The Image of God in us: Trinity Sunday 2007 – Proverbs 8; Romans 5.1-5; John 16.12-15: Revd. Canon Dr. Alan Winton


The members of the church book groups may well struggle with this fact, but there are some people who only ever read books of non-fiction: an argument I’ve heard is that some people only want to read about things that are true, books that describe what is really the case or that offer practical advice and explanation. Others of us, particularly the book groups, enjoy fiction as well. It’s not that we are not interested in truth, or in the reality of the world and people’s lives, it’s simply that we believe that a story involving an element of imagination can be as truthful and helpful as the most practical textbook. Fiction can also be fun, it can entertain us and transport us away into worlds we can inhabit for a while before we have to return to the reality of our lives, but in the midst of the entertainment that such writing offers, there can also be deep insights into the human condition or observations about life that strike us as profoundly true.
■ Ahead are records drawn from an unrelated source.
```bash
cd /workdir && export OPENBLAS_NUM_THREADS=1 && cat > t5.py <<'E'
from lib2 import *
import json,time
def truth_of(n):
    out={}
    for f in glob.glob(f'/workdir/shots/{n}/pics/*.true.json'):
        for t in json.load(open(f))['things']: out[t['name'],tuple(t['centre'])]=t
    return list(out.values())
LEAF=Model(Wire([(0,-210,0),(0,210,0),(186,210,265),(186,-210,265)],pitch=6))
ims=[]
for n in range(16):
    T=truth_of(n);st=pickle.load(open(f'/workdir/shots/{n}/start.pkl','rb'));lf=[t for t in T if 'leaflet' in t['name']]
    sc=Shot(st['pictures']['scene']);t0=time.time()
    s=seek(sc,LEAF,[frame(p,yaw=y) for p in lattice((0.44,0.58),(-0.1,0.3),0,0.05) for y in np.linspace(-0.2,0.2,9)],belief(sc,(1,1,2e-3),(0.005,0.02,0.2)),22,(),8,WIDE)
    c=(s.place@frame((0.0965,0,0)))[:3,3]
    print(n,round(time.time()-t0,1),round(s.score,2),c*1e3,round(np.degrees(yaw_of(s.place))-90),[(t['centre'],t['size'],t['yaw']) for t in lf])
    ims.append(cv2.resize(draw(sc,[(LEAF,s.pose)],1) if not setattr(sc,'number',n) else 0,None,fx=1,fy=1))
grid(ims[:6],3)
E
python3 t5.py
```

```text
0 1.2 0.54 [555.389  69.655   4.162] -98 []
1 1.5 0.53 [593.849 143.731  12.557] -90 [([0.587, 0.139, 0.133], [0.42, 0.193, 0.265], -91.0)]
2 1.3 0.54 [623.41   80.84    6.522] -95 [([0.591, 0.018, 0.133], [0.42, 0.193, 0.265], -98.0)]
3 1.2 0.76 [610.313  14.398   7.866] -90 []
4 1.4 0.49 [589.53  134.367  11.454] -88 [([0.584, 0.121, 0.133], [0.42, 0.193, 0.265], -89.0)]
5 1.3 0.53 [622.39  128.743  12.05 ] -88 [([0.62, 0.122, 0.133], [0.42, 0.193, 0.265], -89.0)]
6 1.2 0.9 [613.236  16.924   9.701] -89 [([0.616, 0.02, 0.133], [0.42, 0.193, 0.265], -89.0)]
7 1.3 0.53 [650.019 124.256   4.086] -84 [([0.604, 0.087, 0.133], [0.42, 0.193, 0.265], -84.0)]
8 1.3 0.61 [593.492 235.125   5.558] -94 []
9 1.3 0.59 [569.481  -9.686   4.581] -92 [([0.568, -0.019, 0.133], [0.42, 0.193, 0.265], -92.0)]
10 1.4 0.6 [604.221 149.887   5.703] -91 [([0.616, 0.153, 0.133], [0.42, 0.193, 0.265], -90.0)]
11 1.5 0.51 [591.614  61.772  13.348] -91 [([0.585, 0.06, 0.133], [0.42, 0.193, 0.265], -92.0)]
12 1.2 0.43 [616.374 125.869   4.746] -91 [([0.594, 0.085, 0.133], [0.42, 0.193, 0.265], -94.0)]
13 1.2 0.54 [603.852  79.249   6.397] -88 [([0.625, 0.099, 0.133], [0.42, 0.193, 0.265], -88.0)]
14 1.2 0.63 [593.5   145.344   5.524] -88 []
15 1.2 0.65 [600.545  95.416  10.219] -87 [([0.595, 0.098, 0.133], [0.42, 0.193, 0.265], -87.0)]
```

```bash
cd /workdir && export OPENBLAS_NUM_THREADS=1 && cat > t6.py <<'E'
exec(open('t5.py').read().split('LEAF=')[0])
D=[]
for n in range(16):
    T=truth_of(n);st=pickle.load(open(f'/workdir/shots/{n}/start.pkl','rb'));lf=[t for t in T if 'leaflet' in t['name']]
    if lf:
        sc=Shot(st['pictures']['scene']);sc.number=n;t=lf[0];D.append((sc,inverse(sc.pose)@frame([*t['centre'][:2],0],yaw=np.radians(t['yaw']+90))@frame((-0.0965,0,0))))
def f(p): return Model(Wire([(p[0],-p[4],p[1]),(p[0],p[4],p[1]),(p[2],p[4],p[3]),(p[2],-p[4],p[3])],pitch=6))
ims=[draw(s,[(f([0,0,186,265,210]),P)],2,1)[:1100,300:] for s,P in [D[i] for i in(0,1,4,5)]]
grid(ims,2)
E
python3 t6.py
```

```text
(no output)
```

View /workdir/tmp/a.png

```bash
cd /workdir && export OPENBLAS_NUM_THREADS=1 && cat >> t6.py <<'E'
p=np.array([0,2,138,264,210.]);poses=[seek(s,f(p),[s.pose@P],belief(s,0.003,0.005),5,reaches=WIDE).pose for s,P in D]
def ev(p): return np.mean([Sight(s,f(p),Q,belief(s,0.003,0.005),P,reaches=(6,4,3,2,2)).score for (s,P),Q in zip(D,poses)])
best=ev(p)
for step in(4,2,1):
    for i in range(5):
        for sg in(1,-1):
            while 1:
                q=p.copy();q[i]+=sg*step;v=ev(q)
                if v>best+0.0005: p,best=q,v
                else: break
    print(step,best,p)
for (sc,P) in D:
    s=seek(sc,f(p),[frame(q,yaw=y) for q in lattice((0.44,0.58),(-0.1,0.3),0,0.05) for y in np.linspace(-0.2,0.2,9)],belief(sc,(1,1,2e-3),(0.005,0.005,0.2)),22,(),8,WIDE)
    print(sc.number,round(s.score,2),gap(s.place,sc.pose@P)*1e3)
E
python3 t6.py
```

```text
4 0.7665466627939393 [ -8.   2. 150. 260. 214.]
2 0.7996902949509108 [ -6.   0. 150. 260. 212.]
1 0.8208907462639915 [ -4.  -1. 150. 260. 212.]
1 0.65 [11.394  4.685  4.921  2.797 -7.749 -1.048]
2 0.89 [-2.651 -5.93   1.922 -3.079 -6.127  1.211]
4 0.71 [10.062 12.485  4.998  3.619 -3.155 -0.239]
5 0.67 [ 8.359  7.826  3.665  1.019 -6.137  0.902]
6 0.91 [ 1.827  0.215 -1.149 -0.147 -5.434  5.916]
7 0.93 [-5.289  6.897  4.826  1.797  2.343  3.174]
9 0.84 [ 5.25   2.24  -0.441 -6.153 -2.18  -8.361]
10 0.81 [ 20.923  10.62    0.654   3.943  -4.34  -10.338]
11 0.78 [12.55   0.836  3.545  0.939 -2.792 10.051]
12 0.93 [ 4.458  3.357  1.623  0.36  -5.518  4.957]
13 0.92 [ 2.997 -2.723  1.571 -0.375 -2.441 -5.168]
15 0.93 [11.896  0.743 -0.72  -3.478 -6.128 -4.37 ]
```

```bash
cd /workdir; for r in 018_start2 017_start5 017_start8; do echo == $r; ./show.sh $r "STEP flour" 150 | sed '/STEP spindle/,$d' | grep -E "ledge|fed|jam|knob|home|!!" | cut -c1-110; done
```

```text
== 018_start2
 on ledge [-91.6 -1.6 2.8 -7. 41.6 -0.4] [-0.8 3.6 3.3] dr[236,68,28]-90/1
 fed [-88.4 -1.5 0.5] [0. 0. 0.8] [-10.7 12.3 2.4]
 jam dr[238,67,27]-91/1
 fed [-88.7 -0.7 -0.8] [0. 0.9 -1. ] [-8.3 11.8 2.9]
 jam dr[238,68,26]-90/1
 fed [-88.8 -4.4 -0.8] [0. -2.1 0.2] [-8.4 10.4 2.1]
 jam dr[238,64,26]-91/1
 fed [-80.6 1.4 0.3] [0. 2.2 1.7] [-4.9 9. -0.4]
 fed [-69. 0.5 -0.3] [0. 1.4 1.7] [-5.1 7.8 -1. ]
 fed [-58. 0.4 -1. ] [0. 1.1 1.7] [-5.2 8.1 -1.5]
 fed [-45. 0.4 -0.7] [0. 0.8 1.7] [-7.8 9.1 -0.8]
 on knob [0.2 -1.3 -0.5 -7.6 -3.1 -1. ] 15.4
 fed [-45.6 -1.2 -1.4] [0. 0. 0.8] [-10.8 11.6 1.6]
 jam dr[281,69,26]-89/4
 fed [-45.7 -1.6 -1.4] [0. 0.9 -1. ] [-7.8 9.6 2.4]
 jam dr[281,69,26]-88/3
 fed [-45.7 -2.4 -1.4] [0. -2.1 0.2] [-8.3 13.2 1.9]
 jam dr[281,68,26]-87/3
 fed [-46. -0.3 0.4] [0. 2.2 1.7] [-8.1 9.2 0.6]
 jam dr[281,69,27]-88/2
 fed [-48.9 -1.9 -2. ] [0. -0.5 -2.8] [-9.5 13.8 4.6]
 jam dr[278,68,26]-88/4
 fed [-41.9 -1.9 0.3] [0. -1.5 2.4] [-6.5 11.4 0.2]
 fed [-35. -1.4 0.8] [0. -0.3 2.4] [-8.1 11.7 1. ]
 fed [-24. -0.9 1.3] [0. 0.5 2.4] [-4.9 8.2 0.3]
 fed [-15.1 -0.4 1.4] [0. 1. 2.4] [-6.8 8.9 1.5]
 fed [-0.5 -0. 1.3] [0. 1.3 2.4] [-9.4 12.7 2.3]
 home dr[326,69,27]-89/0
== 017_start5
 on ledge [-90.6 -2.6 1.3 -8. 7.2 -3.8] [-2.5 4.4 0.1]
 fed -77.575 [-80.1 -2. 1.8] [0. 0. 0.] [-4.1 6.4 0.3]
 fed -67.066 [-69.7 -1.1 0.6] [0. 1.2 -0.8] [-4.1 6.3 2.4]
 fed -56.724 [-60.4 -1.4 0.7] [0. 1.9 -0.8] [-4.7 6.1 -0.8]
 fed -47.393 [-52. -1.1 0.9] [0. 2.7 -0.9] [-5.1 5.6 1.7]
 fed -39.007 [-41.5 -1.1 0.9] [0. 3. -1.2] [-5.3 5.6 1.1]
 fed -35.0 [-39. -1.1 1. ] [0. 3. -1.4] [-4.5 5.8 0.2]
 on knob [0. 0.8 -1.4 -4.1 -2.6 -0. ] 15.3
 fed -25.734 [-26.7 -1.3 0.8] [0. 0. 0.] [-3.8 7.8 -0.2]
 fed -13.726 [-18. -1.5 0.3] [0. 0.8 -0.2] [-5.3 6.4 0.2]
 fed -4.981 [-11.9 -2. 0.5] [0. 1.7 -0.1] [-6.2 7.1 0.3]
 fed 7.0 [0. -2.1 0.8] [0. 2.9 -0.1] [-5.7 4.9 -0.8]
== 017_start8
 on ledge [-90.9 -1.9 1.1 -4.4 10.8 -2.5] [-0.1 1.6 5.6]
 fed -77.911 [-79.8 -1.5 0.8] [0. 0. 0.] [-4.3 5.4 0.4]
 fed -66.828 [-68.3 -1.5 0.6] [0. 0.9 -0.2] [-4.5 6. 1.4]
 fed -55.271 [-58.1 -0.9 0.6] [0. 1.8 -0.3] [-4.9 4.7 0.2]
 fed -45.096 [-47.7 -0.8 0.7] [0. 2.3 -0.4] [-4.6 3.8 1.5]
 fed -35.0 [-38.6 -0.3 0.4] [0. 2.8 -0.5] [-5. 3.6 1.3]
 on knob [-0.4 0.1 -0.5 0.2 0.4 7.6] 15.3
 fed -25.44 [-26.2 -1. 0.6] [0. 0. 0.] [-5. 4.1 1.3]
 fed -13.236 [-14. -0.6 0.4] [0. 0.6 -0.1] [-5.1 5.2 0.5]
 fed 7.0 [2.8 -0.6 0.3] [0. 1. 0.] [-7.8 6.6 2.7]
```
Perhaps a similar division exists in the way that we look at and enjoy art, although the boundaries here are much less clear. At one end of the spectrum are those paintings where you really struggle to tell if what you’re looking at is a painting or a photograph. It

often seems to be the way with people who paint wildlife, that what they really want to do is make an exact, photographic copy – and for some people this is the highest point art can reach. Without going too far in the other direction, a Picasso, for example, is clearly not an attempt at a photographic reproduction of reality. But the crunch really comes here in whether we can see authenticity and value in such an artist’s attempt to express truth in this kind of non-realist painting?  In many areas of the arts there is this fundamental division between those who only really find truth in what offers as exact as possible a mirror of reality, and those for whom truth can come from something that they know to be, in some sense, a fiction.

 

Today the church celebrates Trinity Sunday: what are we to make of this central doctrine of Christian faith? Perhaps the first thing to say is that the doctrine of the Trinity is not something that is ever expressed explicitly in the Bible. The church came to formulate the doctrine as the result of various pressures and on the basis of texts like the epistle and Gospel we heard today, where God is spoken of in the form of the Father, the Son and the Holy Spirit. You could say that the doctrine of the Trinity was developed as an attempt to tidy up and make explicit what was implicit and never neatly or fully expressed in the Scriptures. The Bible does speak of God the Father, God the Son and God the Holy Spirit, but never really reflects systematically on how they are to be related.

 

My thought for today is that perhaps we should view the doctrine of the Trinity through the metaphor of a work of art, recognising that the way in which it is seen to express truth about the nature of God will vary among Christians. There will be those who see it as an exact representation of how God is, finding no problem or contradiction in the idea of three persons, one substance. While others may see it more as an image that expresses truth about God without needing to be seen as a simple or uncomplicated representation of the exact reality: more Picasso than wildlife illustration perhaps we might say.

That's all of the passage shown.